1 )A t’on jamais vu le moindre membre de la communauté chinoise ou indochinoise à Paris s’en prendre à qui que ce soit au nom d’une religion ? Les orthodoxes menacent-t’ils quelque catholique que ce soit ? Qui pratique l’enlèvement de jeunes filles au Nigeria et le massacre de chrétiens un peu partout ? 

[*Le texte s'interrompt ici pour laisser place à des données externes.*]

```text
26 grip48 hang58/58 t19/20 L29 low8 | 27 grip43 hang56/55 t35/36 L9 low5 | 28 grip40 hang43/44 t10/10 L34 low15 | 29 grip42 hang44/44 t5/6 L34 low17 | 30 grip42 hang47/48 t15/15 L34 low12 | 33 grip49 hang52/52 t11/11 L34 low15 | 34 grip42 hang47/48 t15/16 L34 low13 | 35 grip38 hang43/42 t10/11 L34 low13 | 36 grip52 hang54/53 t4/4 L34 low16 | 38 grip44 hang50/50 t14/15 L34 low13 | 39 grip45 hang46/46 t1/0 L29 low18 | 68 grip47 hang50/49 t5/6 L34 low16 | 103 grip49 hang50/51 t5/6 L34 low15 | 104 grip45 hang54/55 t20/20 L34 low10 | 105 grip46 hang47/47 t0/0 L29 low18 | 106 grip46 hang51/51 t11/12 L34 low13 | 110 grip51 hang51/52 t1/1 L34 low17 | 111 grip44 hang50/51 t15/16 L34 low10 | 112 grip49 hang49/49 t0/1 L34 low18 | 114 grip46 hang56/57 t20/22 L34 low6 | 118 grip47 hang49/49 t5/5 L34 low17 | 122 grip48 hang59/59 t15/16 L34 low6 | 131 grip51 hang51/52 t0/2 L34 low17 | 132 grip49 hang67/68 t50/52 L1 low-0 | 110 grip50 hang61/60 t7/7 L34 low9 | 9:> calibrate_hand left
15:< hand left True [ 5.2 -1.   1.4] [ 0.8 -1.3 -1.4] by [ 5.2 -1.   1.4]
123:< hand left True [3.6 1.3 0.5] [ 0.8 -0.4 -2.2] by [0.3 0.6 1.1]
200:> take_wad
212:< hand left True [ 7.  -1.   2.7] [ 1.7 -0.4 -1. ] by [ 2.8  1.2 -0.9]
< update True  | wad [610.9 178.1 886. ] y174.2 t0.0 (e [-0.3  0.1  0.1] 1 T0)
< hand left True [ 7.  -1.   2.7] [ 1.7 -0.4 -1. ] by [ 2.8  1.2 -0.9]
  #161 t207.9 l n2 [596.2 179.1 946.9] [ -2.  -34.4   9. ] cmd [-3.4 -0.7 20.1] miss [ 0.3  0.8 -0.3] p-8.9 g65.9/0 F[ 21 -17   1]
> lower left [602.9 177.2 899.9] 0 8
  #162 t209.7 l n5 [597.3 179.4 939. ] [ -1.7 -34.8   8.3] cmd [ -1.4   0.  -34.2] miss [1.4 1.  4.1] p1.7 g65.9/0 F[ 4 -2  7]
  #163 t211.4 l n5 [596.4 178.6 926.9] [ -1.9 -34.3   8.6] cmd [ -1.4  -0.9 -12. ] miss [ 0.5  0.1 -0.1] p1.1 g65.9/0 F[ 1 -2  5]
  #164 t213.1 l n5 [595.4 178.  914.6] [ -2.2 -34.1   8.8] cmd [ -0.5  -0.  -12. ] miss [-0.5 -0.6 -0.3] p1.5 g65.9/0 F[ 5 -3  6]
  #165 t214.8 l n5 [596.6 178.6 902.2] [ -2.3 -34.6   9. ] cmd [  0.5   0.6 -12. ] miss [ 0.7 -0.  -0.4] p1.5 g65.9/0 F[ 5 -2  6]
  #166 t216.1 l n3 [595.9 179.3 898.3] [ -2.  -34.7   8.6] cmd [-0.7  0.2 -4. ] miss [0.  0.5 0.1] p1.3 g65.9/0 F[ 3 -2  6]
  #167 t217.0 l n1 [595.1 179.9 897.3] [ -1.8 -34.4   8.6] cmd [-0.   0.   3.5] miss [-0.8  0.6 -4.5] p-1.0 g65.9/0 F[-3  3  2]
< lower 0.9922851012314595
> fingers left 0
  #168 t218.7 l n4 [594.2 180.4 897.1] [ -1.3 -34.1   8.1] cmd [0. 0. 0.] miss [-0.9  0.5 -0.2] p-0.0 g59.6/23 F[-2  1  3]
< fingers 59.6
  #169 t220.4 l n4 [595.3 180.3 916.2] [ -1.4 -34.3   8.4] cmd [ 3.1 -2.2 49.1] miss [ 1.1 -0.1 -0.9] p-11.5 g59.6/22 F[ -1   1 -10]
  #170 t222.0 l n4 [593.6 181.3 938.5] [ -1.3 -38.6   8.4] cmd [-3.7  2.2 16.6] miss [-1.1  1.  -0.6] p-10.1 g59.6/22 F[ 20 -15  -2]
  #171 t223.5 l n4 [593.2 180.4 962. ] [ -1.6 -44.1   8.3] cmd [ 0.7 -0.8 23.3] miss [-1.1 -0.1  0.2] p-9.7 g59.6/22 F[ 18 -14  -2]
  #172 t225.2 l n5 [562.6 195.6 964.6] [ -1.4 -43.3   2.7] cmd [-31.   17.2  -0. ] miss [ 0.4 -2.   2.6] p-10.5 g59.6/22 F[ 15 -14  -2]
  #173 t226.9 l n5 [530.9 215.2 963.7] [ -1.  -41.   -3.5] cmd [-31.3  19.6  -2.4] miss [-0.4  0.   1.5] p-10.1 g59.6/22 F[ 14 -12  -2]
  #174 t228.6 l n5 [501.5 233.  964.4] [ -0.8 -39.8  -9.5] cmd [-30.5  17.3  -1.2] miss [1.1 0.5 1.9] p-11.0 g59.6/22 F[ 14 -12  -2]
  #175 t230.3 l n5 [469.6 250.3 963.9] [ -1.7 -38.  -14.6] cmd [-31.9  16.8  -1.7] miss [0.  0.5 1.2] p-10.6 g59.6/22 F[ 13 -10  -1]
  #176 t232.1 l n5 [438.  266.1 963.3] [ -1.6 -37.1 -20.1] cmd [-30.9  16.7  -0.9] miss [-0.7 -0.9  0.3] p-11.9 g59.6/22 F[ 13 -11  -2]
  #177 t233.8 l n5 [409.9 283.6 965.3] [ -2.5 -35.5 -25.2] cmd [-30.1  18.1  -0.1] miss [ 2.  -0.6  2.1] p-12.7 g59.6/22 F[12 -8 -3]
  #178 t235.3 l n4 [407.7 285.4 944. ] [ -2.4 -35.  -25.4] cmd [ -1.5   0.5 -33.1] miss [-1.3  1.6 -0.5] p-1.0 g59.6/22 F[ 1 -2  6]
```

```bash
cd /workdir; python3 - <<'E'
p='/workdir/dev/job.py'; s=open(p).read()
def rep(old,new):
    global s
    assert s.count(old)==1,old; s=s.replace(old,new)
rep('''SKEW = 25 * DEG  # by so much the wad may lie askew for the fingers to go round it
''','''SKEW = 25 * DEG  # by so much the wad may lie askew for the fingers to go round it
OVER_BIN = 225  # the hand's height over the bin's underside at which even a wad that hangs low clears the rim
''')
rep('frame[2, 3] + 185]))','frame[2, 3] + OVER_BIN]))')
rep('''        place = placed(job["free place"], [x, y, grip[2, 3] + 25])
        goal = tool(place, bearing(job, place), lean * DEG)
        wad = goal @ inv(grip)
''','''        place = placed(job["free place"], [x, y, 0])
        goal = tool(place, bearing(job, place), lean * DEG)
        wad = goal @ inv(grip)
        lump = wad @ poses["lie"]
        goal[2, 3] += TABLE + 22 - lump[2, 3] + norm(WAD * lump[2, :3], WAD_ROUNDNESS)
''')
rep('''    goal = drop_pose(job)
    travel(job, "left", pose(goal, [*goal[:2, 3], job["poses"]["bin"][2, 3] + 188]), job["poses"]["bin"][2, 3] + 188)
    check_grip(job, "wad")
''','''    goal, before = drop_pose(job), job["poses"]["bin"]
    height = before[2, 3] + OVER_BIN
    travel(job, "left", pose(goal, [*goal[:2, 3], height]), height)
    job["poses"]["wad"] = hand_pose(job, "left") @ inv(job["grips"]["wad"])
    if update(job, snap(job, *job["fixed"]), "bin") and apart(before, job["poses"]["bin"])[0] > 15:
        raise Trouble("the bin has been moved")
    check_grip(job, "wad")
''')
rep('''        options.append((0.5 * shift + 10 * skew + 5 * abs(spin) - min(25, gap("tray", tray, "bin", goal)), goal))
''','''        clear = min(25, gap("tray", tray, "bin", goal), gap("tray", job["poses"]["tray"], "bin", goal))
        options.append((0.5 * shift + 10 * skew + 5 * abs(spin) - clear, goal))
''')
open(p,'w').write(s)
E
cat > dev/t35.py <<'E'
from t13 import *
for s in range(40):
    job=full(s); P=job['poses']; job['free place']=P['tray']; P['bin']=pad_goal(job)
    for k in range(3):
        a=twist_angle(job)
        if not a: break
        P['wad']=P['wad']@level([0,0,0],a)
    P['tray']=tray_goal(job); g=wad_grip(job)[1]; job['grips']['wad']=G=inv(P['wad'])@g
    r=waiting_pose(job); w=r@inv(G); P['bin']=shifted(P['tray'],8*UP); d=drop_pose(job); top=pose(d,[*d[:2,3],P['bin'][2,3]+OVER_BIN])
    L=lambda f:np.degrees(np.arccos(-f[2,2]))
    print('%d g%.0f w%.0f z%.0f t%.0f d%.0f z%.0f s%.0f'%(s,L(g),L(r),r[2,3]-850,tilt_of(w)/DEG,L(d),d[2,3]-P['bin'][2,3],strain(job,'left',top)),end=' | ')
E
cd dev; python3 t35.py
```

Certainement pas les animistes ni les bouddhistes...

 

2 )On sait que la foi chrétienne occasionna en son temps des massacres et tortures restés légendaires, que des Hindouistes rendent des points aux plus fanatiques des musulmans, que certains Loubavitch ne sont pas des enfants de chœur, et qu’en Tchétchénie il ne faisait pas bon être musulman. L’Islam n’ donc pas, dans l’histoire, le monopole de la barbarie, mais en ce moment, c’est lui qui en entretient la flamme de la manière la plus active, par le simple fait de son expansion en tant que religion conquérante. Les religions en recul sont davantage portées à composer avec le reste du monde.

 

3 ! Même si à la guerre déclarée et déclenchée avec des moyens militaires par Daesh, AQMI, AQPA ou Boko Haram il est parfaitement justifié de répliquer avec des moyens militaires écrasants, drones compris, pour assurer l’attrition impitoyable de ces ennemis du genre humain, comme en 1945 on alla jusqu’à Berlin tant qu’Hitler fut vivant et le IIIè Reich encore debout, ou jusqu’à lancer une deuxième bombe sur Nagasaki faute qu’Hiroshima eût fait entendre raison assez promptement aux militaires nippons.